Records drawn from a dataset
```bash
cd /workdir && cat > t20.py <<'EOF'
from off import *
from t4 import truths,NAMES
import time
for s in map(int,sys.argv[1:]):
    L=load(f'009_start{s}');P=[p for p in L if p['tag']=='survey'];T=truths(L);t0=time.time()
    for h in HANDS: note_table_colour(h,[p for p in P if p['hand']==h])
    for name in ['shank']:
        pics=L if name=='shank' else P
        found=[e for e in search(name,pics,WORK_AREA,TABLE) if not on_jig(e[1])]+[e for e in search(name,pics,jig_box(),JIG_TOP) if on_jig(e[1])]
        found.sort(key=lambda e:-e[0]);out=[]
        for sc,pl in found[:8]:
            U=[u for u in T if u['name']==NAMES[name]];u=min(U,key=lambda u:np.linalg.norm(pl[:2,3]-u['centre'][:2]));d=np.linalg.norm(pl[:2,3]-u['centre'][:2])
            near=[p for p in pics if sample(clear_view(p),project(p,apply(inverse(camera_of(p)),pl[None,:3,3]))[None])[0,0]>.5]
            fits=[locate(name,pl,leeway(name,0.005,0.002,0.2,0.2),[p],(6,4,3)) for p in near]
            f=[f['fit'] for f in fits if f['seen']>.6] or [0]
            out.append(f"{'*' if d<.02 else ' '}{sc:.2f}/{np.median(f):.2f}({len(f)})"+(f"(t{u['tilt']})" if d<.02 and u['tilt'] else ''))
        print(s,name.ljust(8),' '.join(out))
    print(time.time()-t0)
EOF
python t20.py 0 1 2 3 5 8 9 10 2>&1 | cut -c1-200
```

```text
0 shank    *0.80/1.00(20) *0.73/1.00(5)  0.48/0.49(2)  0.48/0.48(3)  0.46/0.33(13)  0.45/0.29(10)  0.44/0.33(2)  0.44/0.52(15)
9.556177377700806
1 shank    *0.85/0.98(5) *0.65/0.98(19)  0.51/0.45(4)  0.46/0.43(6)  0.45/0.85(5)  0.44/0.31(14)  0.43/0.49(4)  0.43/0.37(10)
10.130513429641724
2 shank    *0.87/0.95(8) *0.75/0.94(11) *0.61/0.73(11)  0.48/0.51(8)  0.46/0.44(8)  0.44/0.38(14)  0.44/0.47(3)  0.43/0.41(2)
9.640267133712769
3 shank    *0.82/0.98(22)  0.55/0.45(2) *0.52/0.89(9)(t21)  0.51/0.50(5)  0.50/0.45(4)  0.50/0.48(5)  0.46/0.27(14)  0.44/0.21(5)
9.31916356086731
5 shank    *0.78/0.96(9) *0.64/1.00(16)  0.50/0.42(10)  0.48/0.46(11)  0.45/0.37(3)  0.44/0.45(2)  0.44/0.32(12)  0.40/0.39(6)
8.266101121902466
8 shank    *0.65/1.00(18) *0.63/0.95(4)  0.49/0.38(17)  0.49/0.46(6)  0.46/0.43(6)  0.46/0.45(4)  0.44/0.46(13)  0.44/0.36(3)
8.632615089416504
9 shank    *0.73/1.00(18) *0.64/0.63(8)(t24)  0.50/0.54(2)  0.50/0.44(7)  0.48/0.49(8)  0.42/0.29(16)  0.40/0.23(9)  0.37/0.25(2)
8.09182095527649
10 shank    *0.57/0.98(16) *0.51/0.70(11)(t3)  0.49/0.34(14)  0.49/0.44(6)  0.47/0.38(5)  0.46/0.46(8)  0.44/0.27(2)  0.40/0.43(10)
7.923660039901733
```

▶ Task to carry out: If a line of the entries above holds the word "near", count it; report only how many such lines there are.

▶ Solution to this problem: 2